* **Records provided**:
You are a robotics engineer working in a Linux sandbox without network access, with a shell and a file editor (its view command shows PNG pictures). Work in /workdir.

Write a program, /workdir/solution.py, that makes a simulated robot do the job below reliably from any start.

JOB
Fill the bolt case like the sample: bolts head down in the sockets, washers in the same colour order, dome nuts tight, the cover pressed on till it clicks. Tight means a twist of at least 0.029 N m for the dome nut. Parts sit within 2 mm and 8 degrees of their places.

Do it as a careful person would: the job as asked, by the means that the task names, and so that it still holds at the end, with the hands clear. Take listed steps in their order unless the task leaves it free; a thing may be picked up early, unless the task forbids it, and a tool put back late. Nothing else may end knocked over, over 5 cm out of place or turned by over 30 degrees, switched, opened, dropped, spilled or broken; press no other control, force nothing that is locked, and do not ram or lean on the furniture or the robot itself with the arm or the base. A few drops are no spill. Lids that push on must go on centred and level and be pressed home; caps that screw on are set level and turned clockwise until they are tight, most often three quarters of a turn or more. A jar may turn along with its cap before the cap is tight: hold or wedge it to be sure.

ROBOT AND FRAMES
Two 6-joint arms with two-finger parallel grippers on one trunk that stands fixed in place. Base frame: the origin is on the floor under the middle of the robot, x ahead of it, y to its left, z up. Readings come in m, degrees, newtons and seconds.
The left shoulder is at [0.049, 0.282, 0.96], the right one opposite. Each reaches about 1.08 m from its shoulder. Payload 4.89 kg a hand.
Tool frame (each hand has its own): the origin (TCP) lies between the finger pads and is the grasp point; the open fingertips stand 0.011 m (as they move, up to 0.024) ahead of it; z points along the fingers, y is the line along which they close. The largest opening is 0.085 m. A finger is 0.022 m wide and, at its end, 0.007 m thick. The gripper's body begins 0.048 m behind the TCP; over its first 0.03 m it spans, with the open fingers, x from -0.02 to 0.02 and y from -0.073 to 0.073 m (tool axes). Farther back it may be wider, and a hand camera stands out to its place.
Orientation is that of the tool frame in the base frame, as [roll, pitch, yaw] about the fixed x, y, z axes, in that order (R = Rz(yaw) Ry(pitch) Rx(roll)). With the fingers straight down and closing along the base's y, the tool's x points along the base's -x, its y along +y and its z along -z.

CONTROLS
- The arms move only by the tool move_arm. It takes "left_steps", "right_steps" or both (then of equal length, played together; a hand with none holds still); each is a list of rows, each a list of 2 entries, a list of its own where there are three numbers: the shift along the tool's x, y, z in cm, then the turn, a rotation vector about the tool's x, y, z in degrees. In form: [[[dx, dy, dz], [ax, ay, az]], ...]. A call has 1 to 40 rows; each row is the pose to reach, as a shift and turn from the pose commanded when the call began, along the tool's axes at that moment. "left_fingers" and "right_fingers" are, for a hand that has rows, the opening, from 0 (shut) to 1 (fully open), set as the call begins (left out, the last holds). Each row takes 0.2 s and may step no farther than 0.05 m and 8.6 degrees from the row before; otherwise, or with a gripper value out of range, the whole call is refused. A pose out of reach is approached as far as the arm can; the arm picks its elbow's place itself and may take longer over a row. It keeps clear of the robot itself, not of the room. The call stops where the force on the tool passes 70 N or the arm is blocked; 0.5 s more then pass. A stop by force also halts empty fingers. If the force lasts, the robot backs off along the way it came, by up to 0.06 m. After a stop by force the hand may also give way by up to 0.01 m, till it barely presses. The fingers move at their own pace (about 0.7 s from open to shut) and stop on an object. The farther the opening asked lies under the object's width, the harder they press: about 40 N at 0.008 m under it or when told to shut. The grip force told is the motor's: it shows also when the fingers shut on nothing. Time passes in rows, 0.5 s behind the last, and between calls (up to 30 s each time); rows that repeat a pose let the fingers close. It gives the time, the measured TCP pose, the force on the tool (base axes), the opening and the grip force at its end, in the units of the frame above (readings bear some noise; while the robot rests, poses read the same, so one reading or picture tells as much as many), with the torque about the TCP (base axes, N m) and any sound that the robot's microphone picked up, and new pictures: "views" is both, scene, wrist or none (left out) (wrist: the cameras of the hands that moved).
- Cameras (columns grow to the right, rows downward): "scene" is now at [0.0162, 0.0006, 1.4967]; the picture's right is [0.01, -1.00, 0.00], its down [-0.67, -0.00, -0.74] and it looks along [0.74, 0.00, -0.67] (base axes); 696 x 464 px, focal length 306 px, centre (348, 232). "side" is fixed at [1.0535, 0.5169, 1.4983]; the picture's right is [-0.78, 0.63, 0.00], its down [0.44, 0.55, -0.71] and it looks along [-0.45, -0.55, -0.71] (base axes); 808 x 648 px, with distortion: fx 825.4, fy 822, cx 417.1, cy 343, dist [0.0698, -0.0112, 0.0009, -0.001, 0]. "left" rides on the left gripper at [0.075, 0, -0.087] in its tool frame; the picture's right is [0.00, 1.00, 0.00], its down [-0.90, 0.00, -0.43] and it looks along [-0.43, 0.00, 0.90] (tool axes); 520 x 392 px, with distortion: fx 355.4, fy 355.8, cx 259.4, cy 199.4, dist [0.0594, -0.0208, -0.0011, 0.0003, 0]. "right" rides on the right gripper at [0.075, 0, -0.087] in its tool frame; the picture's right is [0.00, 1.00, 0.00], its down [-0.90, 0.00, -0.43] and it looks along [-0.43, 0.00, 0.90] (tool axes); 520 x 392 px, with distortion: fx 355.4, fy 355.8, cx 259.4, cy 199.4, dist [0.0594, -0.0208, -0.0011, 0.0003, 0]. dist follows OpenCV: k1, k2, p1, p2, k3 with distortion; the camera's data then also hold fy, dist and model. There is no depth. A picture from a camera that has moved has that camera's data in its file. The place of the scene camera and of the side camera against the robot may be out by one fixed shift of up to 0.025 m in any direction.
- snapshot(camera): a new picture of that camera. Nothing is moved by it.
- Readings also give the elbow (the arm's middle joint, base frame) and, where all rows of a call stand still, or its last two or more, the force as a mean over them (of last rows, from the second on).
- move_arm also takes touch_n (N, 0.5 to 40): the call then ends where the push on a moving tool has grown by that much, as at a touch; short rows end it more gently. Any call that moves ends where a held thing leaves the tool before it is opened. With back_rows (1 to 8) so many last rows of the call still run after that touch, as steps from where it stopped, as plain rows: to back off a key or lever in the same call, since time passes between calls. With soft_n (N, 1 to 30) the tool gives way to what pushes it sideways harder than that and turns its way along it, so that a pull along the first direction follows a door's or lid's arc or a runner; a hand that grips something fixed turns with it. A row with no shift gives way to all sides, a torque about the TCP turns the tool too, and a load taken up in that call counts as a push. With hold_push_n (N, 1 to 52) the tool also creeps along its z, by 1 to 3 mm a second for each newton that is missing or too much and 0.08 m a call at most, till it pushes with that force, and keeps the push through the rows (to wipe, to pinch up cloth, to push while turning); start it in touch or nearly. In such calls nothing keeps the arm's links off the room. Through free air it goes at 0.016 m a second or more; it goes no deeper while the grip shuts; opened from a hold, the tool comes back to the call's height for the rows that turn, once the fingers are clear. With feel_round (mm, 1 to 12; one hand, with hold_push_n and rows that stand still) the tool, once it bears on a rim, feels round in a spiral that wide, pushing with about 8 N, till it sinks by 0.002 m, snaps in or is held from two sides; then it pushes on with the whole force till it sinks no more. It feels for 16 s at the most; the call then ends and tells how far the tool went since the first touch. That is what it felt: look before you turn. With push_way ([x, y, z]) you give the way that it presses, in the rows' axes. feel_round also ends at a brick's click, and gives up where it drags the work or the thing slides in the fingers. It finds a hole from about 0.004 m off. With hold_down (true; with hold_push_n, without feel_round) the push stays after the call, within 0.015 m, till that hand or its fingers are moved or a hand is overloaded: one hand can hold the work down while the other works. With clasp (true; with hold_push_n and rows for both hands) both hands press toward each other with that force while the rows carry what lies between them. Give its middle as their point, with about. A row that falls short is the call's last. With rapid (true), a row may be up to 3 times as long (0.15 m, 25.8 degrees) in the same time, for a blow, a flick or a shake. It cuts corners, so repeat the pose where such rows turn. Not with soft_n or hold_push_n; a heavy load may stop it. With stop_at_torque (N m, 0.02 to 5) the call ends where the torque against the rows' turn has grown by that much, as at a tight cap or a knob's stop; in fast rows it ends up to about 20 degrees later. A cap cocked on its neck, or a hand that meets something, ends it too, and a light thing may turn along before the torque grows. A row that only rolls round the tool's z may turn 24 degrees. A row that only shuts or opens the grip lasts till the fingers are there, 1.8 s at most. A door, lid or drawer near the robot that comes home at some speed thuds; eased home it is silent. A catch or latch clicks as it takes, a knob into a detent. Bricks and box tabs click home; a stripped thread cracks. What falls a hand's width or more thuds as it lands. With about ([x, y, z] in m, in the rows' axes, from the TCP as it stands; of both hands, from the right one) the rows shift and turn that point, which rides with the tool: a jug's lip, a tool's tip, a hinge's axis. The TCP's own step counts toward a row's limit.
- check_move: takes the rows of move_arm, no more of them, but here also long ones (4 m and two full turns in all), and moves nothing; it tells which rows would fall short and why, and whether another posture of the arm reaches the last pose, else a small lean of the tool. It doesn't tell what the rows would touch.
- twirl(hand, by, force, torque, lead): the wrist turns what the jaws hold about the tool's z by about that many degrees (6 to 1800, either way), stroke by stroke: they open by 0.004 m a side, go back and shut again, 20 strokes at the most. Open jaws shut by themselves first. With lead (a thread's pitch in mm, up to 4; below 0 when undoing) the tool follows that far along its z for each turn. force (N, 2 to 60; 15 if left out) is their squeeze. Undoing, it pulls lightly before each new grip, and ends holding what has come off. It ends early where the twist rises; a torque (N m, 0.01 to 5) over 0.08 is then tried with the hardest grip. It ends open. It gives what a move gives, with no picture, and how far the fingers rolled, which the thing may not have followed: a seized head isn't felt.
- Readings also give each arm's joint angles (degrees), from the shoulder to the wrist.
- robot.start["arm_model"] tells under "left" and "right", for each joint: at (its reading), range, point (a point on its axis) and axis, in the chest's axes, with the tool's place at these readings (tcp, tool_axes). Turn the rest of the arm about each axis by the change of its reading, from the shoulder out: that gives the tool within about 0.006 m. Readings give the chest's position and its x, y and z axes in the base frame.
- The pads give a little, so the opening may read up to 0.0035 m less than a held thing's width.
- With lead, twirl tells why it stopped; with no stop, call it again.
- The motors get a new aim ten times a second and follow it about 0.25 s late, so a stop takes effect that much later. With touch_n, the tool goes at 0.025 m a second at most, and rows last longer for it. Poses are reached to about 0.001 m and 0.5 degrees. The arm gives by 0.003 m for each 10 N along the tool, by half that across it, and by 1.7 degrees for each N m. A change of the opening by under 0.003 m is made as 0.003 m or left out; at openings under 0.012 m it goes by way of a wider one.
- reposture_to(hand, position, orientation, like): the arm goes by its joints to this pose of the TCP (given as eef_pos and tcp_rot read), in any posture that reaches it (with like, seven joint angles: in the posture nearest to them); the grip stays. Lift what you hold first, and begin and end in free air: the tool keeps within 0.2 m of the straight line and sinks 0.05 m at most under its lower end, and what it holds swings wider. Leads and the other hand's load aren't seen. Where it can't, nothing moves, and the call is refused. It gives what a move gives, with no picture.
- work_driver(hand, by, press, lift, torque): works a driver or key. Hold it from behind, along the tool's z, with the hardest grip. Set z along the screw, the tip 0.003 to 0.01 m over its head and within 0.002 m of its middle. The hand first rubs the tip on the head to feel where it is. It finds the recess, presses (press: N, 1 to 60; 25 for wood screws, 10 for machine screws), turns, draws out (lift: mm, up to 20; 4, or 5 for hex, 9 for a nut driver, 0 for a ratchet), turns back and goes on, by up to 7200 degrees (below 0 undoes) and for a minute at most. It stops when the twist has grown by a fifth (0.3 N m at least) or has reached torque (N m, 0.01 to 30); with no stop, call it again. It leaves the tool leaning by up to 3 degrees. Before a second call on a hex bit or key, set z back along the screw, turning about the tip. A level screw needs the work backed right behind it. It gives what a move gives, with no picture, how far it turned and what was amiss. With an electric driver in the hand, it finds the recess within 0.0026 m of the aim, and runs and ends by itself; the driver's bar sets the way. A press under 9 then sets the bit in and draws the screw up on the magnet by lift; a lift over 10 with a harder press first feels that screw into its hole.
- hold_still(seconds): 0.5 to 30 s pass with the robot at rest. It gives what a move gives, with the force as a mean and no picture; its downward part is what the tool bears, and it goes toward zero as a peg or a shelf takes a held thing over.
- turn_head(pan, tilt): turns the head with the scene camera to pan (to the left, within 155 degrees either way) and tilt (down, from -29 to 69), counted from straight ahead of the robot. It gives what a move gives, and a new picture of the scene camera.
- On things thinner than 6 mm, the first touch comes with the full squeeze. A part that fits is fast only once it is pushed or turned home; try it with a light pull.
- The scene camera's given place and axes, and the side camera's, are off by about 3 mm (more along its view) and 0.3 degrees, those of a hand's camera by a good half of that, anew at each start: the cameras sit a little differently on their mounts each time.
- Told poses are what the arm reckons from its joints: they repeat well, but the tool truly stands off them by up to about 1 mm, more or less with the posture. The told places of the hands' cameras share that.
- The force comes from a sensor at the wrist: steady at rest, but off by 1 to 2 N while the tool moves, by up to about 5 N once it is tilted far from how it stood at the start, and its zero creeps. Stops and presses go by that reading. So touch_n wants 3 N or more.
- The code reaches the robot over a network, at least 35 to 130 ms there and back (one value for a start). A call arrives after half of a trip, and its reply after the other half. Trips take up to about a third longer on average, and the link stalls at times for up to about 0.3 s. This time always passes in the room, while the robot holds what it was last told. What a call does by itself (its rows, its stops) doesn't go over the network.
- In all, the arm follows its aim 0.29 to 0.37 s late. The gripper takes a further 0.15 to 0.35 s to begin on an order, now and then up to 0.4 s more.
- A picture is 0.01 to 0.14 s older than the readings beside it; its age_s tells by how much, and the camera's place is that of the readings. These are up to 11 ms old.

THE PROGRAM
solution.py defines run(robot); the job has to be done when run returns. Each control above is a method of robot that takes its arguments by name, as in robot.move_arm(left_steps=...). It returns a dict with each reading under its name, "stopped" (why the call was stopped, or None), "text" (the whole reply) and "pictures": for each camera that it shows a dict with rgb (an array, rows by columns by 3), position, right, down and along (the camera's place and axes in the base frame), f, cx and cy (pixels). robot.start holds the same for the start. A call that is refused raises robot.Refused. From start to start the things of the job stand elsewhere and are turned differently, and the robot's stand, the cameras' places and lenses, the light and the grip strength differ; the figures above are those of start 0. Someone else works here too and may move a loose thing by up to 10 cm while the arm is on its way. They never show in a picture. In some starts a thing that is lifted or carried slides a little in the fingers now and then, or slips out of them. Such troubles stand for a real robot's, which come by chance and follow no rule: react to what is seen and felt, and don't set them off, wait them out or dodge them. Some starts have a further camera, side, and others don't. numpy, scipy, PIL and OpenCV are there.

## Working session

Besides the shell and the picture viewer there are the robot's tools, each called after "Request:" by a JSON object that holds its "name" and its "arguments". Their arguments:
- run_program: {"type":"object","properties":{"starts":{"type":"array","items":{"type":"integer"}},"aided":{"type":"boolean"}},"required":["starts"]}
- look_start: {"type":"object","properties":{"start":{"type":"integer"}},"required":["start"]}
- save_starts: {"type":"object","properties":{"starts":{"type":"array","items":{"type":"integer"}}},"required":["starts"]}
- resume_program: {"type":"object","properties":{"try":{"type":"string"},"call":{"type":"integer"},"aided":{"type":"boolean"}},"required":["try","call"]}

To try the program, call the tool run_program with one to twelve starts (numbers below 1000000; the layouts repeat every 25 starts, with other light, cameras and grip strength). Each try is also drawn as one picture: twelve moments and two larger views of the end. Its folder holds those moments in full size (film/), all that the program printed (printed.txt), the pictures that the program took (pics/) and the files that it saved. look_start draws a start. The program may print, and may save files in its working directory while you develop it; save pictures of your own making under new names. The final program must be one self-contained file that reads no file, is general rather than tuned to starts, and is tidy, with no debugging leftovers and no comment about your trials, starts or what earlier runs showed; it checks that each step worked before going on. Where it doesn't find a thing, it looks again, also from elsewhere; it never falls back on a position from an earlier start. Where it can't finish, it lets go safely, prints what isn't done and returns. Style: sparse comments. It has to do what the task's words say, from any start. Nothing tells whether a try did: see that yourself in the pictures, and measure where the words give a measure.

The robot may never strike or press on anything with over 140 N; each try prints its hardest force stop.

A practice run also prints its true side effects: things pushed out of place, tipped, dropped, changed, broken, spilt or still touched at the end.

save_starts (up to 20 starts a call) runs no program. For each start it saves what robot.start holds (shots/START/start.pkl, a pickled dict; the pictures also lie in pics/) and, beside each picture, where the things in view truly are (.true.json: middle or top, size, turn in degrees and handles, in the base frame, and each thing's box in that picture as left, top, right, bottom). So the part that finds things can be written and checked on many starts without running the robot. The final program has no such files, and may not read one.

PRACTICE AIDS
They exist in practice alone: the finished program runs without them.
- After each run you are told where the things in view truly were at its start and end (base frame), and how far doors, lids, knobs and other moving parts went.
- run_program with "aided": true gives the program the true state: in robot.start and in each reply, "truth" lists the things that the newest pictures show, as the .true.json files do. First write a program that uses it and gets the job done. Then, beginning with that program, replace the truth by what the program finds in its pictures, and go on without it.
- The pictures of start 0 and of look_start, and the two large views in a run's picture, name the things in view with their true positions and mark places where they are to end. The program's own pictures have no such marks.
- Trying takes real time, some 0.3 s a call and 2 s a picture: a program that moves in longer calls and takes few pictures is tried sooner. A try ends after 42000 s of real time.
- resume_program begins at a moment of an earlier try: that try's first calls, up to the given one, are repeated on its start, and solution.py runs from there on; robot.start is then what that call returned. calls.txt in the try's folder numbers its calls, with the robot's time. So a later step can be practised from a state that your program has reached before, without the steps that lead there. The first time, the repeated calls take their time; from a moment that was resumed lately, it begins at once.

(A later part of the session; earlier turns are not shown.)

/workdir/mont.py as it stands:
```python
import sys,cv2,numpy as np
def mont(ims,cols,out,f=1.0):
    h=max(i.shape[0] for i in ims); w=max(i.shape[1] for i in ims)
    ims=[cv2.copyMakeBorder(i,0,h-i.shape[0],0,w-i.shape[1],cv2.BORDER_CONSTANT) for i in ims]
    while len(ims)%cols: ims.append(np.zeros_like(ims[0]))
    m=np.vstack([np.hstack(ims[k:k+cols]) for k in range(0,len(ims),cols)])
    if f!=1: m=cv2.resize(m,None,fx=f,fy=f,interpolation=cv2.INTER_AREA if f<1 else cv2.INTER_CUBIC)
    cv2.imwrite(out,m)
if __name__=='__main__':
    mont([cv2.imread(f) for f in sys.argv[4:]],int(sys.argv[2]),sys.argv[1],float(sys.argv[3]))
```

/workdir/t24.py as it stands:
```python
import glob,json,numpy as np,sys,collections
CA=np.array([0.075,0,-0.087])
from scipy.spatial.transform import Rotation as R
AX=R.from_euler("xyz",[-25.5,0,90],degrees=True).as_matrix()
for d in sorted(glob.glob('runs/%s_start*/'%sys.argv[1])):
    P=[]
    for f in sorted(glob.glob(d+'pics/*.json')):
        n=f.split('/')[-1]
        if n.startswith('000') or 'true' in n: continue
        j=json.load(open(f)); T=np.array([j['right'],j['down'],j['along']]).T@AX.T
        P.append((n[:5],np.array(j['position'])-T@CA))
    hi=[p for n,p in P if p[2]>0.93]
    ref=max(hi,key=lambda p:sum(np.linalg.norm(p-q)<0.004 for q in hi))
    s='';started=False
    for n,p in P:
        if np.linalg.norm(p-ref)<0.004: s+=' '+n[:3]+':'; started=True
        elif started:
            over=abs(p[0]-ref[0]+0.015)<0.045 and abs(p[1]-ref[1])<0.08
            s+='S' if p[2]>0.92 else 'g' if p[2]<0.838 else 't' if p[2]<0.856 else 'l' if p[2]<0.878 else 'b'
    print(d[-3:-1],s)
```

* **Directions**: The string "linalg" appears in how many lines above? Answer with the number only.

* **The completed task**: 2